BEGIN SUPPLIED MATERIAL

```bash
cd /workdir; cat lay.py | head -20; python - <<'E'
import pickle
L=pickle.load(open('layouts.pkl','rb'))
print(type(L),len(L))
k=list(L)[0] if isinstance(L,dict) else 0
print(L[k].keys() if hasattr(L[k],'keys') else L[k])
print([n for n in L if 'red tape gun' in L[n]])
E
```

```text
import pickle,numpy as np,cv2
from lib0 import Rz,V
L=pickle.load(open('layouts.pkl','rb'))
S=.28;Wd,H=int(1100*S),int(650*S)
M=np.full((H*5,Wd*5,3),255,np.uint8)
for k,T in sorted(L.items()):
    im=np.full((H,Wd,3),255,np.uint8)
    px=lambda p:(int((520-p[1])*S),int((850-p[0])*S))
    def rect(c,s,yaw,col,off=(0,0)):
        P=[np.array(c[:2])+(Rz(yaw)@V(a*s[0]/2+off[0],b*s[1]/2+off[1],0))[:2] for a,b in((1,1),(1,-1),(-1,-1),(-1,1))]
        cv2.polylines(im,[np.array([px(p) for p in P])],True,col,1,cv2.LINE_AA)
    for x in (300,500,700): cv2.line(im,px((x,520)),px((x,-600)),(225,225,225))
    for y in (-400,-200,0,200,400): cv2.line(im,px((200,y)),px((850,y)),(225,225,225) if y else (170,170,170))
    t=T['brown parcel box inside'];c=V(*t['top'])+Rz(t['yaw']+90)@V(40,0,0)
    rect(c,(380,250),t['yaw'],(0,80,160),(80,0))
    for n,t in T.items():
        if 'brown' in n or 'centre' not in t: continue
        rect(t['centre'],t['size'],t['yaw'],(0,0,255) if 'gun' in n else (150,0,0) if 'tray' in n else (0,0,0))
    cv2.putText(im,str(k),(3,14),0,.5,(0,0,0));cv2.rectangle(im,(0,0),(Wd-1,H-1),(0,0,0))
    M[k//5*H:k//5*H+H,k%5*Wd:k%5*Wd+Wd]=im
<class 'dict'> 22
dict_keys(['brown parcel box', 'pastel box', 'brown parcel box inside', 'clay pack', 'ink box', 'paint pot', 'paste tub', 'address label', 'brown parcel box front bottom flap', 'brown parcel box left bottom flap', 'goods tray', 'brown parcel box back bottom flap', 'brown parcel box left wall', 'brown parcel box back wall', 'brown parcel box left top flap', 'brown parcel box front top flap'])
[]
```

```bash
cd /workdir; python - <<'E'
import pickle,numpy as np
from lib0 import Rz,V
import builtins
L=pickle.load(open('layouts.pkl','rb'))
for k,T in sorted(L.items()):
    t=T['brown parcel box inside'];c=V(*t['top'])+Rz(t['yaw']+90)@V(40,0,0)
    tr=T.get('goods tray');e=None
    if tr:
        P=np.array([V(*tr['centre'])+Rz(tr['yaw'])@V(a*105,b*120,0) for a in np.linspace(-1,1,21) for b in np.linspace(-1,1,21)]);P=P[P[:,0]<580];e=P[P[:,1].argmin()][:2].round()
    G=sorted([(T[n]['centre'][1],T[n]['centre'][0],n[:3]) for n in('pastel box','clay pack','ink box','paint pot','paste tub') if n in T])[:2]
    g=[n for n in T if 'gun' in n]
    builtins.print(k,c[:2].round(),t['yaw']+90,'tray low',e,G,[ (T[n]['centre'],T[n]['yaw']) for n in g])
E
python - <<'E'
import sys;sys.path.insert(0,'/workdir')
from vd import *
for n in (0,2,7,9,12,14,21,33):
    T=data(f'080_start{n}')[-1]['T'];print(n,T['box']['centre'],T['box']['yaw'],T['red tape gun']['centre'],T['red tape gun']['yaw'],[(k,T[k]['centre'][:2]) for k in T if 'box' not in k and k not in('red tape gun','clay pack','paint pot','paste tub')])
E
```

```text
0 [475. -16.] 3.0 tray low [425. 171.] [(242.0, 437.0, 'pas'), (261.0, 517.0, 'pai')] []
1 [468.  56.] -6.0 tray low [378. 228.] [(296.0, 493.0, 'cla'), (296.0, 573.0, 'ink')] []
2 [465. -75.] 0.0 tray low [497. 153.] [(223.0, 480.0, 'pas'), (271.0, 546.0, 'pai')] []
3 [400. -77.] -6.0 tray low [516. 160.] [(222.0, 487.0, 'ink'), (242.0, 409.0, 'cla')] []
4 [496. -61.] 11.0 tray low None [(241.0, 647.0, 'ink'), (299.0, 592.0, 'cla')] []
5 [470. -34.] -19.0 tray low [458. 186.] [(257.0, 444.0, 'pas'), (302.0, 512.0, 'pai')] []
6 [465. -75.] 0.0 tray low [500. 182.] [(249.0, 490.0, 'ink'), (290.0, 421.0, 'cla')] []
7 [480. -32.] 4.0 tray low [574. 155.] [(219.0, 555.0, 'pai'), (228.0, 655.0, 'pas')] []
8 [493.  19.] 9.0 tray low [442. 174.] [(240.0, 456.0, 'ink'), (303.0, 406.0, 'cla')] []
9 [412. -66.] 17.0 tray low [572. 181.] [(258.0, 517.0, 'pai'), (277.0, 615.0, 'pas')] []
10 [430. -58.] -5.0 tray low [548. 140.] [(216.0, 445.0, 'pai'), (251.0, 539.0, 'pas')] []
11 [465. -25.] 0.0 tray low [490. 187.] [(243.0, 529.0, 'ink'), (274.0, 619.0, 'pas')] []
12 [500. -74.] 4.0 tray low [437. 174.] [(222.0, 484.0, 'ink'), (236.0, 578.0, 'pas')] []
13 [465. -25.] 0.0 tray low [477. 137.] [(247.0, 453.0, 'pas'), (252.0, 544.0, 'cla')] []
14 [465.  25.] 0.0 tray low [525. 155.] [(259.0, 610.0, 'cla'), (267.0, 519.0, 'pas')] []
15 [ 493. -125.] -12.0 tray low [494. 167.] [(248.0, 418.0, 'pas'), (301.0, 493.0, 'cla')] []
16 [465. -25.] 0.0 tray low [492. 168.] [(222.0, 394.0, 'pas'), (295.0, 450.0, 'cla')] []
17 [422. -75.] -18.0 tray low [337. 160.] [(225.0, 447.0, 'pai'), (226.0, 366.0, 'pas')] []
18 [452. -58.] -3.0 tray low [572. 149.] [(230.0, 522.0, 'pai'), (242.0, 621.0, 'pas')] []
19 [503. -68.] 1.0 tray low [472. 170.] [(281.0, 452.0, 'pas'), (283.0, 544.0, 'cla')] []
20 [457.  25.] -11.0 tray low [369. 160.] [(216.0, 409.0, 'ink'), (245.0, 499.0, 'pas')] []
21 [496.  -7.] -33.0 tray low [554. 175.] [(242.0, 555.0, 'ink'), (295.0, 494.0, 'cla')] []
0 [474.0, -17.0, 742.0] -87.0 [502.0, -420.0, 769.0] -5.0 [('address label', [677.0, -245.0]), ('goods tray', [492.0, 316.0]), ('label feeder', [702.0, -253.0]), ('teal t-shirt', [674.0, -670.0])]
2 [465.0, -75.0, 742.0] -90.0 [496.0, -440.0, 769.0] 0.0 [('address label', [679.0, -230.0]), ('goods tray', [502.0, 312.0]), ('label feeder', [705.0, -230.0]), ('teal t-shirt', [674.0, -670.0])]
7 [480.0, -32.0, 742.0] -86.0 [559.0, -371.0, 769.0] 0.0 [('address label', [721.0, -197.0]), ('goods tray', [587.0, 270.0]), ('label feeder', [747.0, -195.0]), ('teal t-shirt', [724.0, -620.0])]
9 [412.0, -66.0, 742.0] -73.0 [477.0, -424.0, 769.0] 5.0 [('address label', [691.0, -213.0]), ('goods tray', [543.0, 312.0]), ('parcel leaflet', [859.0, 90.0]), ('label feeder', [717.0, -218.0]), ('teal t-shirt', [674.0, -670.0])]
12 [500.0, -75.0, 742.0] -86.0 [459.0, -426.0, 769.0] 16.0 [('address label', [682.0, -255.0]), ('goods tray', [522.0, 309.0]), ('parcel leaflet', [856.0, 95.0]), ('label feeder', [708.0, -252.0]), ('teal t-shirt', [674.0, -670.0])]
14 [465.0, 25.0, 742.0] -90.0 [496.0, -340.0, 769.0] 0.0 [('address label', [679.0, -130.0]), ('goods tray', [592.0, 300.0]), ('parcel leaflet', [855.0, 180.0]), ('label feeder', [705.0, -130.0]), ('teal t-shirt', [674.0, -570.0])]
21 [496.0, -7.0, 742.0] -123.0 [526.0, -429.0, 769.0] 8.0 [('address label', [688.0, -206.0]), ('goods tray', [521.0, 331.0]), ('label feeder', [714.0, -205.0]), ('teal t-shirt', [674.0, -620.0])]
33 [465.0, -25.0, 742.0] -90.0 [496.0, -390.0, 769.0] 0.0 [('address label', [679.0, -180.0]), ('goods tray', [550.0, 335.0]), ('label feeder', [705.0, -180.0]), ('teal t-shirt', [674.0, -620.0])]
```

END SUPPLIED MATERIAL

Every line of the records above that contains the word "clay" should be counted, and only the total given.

3